Now he ran up alongside the big slow-moving car they had bought as soon as they were old enough to drive. Sanjeev had never thought it incongruous that they could send battle robots racing across the country on scouting expeditions or marching behind heavy tanks, but the law would not permit them so much as a moped on the public streets of Varanasi.

‘So did you kill anyone today?’ he called in through the open window, clinging on to the door handle as he jogged through the choked street.

‘Kunda Khadar, down by the river, chasing out spies and surveyors,’ said bad-skin boy, the one who had first spoken to Sanjeev. He called himself Rai. They all had made-up J-anime names. ‘Someone’s got to keep those bastard Awadhi damwallahs uncomfortable.’

A black plastic Kali swung from the rear-view mirror, red-tongued, yellow-eyed. The skulls garlanded around her neck had costume-sapphires for eyes. Sanjeev took the order, sprinted back through the press to his father’s clay tandoor oven. The order was ready by the time the Kali-hummer made its second cruise. Sanjeev slid the boxes to Rai. He slid back the filthy, wadded Government of Bharat scrip-rupees and, as Sanjeev fished out his change from his belt-bag, the tip: a little plastic zip-bag of battle-drugs. Sanjeev sold them in the galis and courtyards behind Umbrella Street. Schoolkids were his best customers, they went through them by the fistful when they were cramming for exams. Ahraura had been all the school Sanjeev ever wanted to see. Who needed it when you had the world and the web in your palmer? The little shining capsules in black and yellow, purple and sky blue, were the Rajghatta’s respectability. The pills held them above the slum.

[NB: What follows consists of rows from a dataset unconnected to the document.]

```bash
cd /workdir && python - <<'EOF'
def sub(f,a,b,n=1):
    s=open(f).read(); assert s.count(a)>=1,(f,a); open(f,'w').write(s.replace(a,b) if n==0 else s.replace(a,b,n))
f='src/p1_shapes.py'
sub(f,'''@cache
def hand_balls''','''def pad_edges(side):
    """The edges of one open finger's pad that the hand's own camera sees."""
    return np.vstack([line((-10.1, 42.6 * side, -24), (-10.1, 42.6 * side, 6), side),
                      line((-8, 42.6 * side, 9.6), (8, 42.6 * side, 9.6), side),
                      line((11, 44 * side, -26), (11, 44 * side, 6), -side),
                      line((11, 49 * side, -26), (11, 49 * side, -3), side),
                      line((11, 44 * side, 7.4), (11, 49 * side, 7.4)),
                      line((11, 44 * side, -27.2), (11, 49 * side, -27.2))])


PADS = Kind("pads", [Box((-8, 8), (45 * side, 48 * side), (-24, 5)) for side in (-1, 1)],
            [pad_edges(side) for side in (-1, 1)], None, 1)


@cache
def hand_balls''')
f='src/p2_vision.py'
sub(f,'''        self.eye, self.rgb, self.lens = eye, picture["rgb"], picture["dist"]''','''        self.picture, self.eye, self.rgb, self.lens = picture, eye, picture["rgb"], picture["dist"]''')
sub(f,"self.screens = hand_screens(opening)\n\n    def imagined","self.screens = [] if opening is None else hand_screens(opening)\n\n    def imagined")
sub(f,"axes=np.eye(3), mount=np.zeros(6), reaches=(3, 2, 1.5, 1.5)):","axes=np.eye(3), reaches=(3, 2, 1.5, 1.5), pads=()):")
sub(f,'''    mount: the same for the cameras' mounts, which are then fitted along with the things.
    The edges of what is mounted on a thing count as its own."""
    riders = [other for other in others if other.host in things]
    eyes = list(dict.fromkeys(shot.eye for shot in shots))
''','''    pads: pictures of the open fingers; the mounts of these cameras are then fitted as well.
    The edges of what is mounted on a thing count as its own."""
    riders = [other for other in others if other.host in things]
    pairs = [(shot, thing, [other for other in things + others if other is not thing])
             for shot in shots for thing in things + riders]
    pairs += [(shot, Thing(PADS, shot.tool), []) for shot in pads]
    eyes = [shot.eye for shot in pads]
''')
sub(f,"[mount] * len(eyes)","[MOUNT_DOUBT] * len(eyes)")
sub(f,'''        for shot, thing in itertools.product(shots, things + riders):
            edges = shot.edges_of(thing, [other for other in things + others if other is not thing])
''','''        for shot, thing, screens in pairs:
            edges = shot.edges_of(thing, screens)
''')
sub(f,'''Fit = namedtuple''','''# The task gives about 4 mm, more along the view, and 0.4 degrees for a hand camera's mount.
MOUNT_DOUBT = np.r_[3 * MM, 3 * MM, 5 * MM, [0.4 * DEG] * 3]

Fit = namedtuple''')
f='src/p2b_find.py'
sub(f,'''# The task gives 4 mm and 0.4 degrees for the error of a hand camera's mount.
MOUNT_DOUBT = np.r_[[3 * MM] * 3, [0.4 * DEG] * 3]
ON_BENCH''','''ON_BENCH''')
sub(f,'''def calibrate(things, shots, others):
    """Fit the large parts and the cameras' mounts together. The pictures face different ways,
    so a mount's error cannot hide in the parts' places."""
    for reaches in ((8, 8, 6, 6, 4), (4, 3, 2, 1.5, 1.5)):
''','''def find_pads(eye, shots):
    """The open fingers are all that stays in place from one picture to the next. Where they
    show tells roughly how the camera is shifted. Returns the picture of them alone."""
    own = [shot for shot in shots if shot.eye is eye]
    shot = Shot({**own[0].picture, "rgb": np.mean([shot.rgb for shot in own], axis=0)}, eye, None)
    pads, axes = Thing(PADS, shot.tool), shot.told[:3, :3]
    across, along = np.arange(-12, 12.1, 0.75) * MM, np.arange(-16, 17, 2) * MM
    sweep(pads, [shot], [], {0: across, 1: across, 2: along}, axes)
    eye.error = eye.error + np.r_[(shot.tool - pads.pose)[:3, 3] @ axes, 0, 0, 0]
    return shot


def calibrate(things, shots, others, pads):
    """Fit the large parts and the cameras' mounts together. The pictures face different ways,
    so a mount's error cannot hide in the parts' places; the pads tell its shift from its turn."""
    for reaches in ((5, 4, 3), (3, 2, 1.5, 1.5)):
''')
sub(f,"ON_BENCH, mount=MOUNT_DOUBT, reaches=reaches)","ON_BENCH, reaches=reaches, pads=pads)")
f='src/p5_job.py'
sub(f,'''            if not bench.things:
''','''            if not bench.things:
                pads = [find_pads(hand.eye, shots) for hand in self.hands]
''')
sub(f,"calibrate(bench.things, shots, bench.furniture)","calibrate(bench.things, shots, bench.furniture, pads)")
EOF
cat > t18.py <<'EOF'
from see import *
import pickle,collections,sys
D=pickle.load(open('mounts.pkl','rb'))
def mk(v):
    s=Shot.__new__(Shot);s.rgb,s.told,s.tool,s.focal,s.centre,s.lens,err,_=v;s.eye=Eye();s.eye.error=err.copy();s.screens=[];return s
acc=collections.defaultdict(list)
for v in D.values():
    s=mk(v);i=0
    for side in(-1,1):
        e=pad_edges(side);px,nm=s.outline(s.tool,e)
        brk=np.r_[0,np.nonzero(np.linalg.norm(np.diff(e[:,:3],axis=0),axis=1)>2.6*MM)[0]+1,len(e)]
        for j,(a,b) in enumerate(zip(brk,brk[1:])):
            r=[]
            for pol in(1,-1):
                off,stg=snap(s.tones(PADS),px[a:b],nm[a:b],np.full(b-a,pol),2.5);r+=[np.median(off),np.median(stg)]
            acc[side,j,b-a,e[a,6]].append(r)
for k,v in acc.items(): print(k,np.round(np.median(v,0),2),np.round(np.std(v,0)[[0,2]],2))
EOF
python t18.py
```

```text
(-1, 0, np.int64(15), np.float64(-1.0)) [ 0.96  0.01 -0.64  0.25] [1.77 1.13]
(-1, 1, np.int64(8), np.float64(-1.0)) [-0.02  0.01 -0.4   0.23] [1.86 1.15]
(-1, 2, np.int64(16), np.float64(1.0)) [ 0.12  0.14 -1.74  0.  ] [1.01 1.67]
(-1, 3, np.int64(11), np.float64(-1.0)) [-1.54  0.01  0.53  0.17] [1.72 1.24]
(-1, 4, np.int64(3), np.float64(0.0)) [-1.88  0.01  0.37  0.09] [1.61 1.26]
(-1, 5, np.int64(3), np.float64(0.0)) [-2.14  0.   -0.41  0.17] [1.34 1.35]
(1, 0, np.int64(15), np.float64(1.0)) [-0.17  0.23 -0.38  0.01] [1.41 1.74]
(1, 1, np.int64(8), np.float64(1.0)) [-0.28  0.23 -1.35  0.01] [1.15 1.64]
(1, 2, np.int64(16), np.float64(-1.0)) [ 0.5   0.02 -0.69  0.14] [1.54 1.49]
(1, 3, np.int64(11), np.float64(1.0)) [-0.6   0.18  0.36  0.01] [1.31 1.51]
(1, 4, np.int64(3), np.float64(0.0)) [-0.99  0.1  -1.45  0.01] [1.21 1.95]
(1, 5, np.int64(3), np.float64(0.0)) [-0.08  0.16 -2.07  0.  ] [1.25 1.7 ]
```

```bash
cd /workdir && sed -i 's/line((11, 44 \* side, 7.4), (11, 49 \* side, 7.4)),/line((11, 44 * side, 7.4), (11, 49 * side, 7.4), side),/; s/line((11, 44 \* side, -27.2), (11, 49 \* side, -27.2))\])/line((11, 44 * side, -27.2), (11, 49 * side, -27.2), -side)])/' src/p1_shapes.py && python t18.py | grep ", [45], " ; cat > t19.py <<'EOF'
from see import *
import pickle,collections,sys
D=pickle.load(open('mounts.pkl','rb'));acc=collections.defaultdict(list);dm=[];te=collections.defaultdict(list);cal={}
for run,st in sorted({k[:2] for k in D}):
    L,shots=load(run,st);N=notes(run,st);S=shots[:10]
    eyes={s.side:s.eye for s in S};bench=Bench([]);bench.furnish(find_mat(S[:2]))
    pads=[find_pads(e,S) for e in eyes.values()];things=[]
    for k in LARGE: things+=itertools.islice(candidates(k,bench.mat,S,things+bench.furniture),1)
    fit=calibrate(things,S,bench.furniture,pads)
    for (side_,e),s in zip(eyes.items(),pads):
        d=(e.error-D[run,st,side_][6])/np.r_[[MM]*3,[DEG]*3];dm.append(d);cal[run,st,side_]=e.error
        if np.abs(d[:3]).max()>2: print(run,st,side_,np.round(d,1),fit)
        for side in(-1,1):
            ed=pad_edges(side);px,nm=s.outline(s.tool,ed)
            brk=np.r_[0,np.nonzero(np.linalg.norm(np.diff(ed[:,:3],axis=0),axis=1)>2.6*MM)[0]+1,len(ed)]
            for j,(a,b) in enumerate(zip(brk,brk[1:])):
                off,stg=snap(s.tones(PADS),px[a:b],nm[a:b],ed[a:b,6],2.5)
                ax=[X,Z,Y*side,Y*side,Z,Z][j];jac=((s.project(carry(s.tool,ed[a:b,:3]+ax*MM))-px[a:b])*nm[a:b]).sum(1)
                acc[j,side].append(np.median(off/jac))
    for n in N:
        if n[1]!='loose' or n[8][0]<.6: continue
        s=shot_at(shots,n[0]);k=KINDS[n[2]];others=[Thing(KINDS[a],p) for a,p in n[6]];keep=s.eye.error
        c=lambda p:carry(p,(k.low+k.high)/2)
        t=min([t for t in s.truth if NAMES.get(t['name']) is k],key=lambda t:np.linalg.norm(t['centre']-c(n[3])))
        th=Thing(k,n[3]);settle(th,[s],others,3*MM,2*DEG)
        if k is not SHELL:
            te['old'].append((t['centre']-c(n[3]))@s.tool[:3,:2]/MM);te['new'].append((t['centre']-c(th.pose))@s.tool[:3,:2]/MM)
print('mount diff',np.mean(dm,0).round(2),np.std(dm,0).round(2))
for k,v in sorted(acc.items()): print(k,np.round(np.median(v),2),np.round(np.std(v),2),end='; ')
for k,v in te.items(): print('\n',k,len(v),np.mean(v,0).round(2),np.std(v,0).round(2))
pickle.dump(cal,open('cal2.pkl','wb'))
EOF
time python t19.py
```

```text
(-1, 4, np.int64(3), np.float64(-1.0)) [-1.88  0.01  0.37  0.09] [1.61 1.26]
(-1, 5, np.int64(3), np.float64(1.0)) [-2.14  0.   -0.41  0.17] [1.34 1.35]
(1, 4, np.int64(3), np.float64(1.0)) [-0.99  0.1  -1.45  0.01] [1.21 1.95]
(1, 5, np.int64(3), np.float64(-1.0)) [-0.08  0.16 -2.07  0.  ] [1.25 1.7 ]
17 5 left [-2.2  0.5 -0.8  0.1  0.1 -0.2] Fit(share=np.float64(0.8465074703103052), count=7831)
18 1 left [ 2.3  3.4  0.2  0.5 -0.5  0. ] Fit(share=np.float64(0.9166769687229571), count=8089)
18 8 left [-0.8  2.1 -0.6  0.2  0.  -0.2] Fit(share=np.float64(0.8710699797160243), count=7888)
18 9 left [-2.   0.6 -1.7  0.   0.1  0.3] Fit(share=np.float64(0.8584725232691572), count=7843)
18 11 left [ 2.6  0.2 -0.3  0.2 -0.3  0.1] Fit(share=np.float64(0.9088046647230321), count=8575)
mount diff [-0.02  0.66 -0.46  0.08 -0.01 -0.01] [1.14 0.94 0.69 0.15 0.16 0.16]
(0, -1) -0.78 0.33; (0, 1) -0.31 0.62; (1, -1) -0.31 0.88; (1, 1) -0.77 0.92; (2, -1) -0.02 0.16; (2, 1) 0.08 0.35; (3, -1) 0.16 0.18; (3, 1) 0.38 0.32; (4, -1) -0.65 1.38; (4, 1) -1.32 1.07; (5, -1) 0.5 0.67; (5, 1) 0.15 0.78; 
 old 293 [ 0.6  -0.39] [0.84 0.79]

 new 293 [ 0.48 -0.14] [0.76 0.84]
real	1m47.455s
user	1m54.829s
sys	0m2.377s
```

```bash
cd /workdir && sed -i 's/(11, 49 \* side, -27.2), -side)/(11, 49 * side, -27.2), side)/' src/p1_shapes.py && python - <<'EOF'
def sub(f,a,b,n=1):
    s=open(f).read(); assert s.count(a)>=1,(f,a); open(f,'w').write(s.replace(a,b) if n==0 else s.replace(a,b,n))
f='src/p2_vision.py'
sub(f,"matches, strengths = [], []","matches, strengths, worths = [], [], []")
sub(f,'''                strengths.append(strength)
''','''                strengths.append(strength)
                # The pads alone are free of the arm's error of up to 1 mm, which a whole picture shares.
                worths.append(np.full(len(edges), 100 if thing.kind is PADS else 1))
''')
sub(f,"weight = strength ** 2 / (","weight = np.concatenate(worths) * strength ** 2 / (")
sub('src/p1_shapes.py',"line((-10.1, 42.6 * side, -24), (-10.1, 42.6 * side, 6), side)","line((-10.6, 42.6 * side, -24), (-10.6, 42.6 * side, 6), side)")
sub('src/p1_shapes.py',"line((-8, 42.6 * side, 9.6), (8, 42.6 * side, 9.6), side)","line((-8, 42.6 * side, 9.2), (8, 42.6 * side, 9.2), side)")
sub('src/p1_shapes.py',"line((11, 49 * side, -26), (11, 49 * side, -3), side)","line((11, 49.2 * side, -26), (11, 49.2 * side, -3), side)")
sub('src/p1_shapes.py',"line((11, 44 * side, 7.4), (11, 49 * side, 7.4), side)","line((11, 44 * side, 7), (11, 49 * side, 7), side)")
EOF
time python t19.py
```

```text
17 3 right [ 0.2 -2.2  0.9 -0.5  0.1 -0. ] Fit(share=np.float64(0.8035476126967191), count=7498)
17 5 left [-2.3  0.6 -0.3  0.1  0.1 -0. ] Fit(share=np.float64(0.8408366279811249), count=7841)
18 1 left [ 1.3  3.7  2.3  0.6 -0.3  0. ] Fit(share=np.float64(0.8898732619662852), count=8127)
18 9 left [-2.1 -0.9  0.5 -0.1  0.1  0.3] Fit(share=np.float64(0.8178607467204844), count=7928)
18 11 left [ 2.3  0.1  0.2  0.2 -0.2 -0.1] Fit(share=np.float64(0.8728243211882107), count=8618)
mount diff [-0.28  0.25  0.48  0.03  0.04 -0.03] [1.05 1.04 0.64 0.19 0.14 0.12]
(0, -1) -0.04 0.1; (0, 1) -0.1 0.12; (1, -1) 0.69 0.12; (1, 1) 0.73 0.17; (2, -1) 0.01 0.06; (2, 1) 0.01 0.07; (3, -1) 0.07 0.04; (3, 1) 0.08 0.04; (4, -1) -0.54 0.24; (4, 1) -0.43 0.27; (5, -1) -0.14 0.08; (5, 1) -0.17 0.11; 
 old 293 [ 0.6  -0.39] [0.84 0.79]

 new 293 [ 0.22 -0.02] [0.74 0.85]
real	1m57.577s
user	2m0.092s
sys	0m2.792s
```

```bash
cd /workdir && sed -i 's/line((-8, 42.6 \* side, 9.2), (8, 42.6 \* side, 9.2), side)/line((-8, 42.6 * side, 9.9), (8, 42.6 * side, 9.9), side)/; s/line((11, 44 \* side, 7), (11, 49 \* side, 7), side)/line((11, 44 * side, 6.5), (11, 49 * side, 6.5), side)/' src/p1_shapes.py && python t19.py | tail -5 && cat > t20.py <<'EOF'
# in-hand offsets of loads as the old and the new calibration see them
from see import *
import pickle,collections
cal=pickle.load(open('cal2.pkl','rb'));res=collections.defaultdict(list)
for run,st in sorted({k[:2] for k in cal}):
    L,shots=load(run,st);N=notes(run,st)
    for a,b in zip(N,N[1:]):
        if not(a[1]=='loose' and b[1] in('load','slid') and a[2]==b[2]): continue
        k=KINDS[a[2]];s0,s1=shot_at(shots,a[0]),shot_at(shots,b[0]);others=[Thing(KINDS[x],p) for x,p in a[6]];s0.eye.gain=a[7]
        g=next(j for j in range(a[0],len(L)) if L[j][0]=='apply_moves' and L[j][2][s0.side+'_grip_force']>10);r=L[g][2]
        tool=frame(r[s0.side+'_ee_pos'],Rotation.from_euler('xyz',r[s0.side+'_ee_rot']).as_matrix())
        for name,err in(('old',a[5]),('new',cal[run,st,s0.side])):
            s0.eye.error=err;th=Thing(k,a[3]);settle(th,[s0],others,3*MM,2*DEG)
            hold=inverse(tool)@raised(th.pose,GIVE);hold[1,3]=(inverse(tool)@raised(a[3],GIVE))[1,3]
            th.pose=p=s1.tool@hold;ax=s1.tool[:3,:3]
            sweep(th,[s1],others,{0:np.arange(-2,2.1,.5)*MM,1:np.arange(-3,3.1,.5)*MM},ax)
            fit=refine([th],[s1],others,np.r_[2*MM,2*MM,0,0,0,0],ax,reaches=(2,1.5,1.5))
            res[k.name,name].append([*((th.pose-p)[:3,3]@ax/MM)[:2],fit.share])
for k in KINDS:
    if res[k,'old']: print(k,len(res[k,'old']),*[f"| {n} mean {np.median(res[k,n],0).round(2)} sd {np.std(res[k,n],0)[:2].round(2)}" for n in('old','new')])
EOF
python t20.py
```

But this night Rai’s hand shot out to seize Sanjeev’s hand as it closed around the plastic bag.

‘Hey, we’ve been thinking.’ The other robotwallahs, Suni and Ravana and Godspeed! and Big Baba nodded. ‘We’re thinking we could use someone around the place, do oddjobs, clean a bit, keep stuff sweet, get us things. Would you like to do it? We’d pay – it’d be government scrip not dollars or euro. Do you want to work for us?’


He lied about it to his family: the glamour, the tech, the sexy spun-diamond headquarters and the chrome he brought up to dazzling dazzling shine by the old village trick of polishing it with toothpaste. Sanjeev lied from disappointment, but also from his own naive over-expectation: too many nights filled with androgynous teenagers in spandex suits being clamshelled up inside block-killing battle machines. The robotwallahs of the 15th Light Armoured and Recon Cavalry – sowars properly – worked out of a cheap pressed-aluminium go-down on a dusty commercial road at the back of the new railway station. They sent their wills over provinces and countries to fight for Bharat. Their talents were too rare to risk in Raytheon assault bots or Aiwa scout mecha. No robotwallah ever came back in a bodybag.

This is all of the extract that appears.